Когда мы встретились с ним в Москве и я передал ему сувенир из Мерано, показалось, что помолодел добрый мой товарищ. Вовсе не ради красного словца и не для того, чтобы нарисовать сентиментальную картину, пишу я «помолодел». Подумал я грешным делом, зря, зря скупимся мы порой на доброе слово, посмотрите, что может оно с человеком сделать.
И был еще один подарок, который ждал Григория Трофимовича. Через час после того, как стало известно о победе Анатолия Карпова в матче, Григорий Трофимович пришел ко мне с бутылкой шампанского:
— Давайте выпьем за Толю и поздравим его.
Мы сели за шахматную доску, посмотрели последнюю меранскую партию от и до, по обычаю сыграли блиц, и лишь после этого с чисто сибирской невозмутимостью сказал Григорий Трофимович:
— А ведь и меня можете поздравить. Посмотрите, что я получил вчера.
Руденко слегка повел плечами и достал из бокового кармана конверт.
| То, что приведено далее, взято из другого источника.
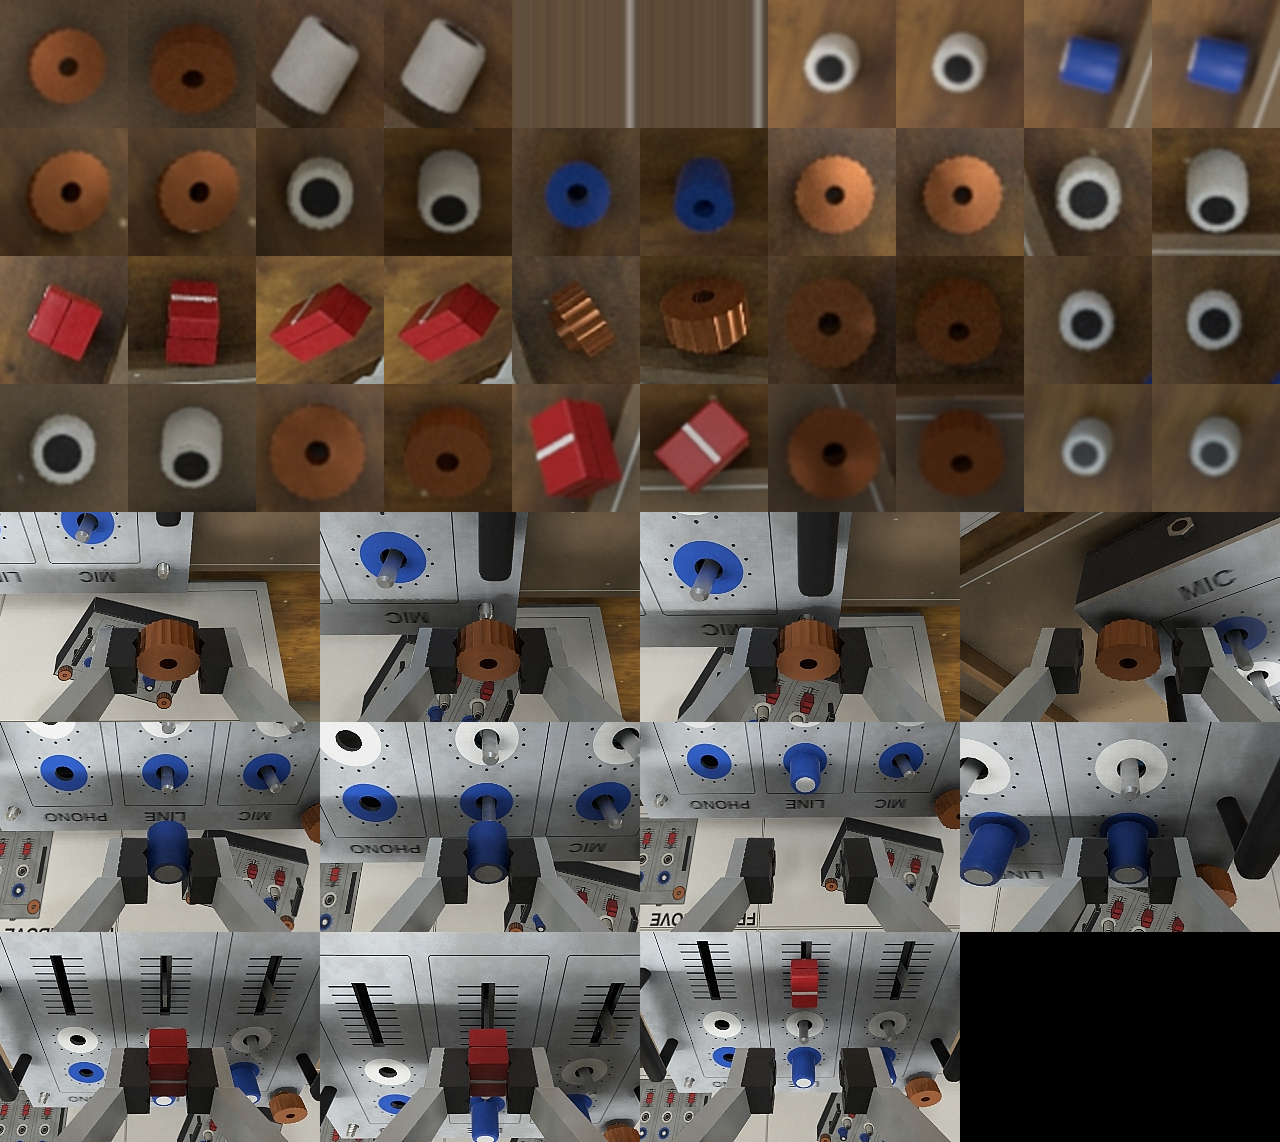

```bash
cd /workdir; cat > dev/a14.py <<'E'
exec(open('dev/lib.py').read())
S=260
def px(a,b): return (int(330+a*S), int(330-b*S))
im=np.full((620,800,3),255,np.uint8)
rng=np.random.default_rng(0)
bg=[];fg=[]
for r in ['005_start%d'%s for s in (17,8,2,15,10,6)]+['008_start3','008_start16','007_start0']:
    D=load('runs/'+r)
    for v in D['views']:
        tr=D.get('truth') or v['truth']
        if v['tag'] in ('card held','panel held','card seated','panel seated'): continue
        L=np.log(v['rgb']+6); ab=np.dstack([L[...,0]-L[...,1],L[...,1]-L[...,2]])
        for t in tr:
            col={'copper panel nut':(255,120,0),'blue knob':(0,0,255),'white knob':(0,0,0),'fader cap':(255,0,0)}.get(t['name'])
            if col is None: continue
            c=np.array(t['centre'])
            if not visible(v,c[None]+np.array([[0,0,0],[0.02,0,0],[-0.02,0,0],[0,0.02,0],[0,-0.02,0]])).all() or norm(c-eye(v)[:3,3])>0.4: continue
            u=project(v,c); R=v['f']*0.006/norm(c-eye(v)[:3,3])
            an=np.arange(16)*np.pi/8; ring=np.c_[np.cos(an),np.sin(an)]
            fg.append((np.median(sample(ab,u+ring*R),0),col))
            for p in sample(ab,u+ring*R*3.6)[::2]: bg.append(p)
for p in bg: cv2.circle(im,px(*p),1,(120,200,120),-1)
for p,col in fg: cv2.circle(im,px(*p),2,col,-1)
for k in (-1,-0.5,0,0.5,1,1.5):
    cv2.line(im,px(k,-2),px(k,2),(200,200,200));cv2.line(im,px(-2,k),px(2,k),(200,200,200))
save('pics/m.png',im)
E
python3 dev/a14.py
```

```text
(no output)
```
Я сделал попытку помочь ему достать из конверта письмо, он ответил: «Сейчас, минуту», снова едва заметно повел плечами и протянул мне...
Письмо было на фирменном бланке.
"Государственный комитет СССР по делам изобретений и открытий. Всесоюзный научно-исследовательский институт Государственной патентной экспертизы ВНИИГПЭ. Решение государственной научно-технической экспертизы изобретений... Рассмотрев материалы заявки Г. Т. Руденко с учетом заключения Ленинградского научно-исследовательского института протезирования, отдел... медицины решил признать заявленное техническое решение изобретением и считает возможным выдать авторское свидетельство на «Протез плеча».
И далее: «Протез плеча» отличается тем, что с целью увеличения функциональных возможностей, надежности и удобств при пользовании обеспечено независимое управление механизмом фиксации локтевого шарнира без использования приводных тяг, связанных с управлением кистью; на гильзе плеча установлен выключатель с клавишей в области подмышечной впадины".
А в двух словах, «кистями Руденко» можно брать воздушное пирожное, не оставляя на нем следов. Но главное, главное, им можно быстро передвигать шахматные фигуры, для того-то и изобреталось!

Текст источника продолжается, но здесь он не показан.